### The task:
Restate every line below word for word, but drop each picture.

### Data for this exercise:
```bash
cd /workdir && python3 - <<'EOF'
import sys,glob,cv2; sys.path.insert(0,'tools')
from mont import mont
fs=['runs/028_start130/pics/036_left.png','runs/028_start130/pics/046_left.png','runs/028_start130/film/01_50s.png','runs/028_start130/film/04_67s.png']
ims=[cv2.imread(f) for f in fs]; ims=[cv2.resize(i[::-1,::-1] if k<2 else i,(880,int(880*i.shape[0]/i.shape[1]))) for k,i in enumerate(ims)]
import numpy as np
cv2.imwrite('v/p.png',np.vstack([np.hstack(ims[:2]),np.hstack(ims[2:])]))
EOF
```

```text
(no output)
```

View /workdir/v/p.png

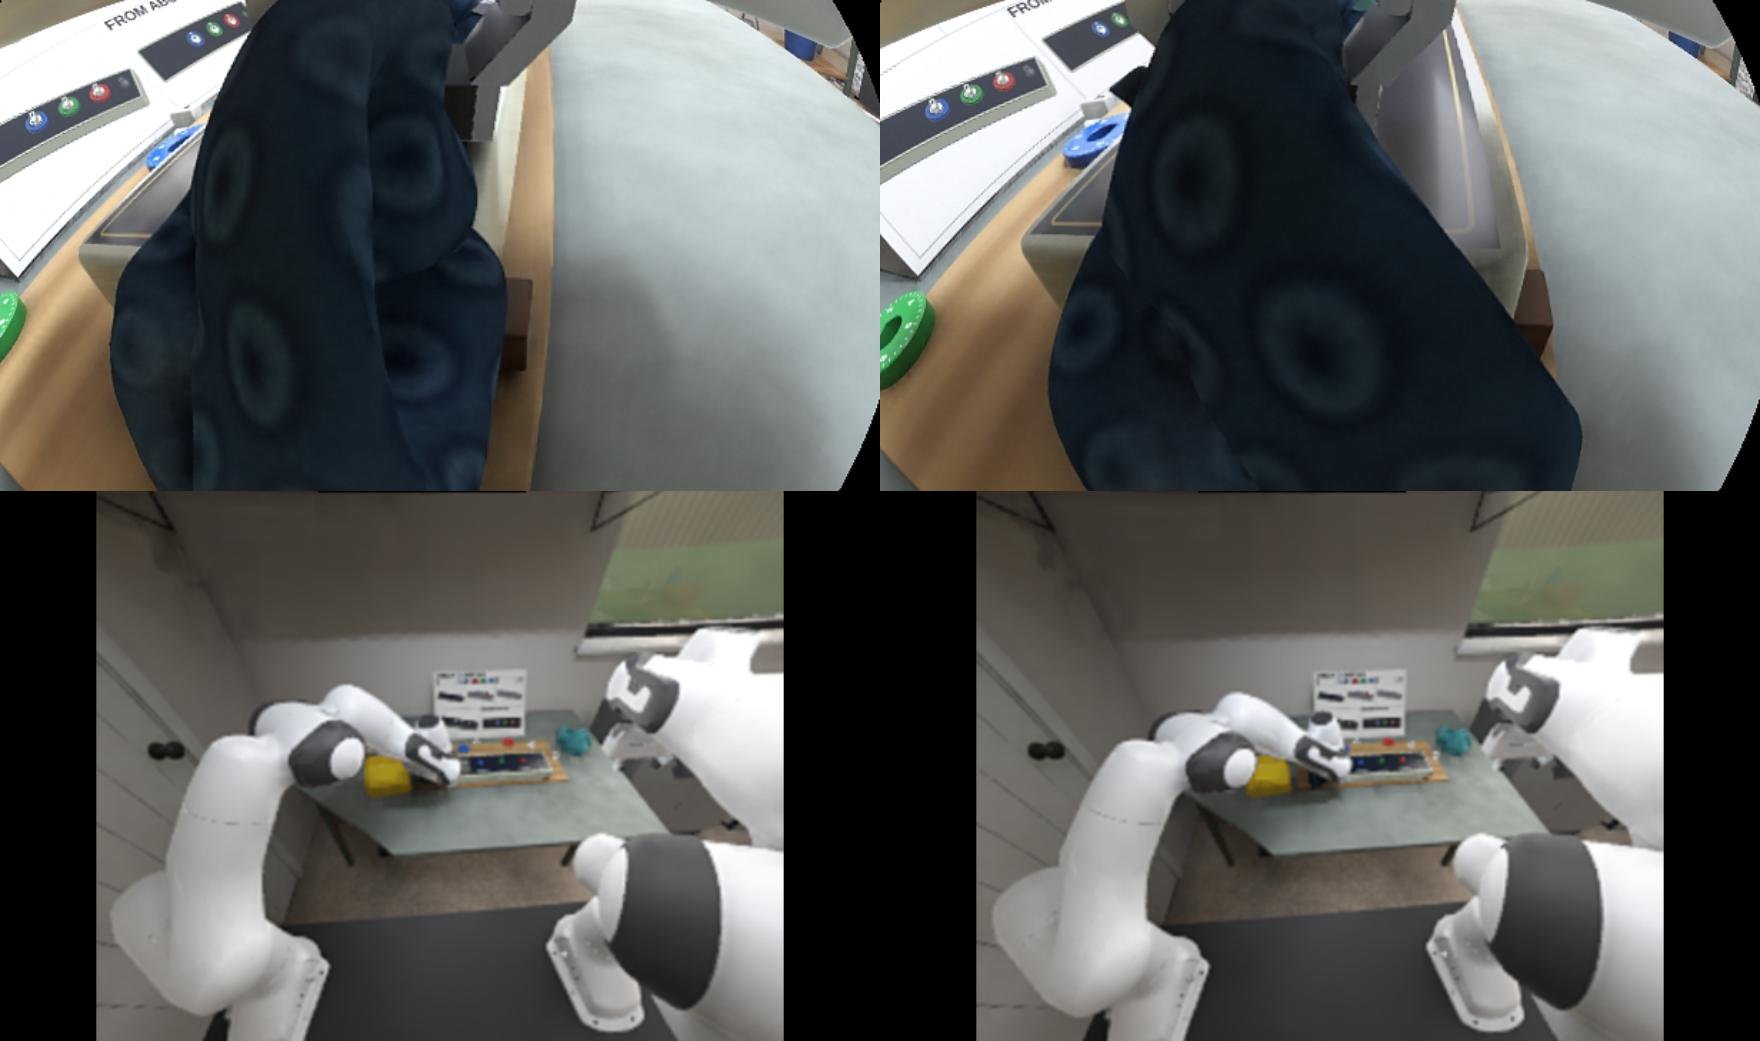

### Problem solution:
```bash
cd /workdir && python3 - <<'EOF'
import sys,glob,cv2; sys.path.insert(0,'tools')
from mont import mont
fs=['runs/028_start130/pics/036_left.png','runs/028_start130/pics/046_left.png','runs/028_start130/film/01_50s.png','runs/028_start130/film/04_67s.png']
ims=[cv2.imread(f) for f in fs]; ims=[cv2.resize(i[::-1,::-1] if k<2 else i,(880,int(880*i.shape[0]/i.shape[1]))) for k,i in enumerate(ims)]
import numpy as np
cv2.imwrite('v/p.png',np.vstack([np.hstack(ims[:2]),np.hstack(ims[2:])]))
EOF
```

```text
(no output)
```

View /workdir/v/p.png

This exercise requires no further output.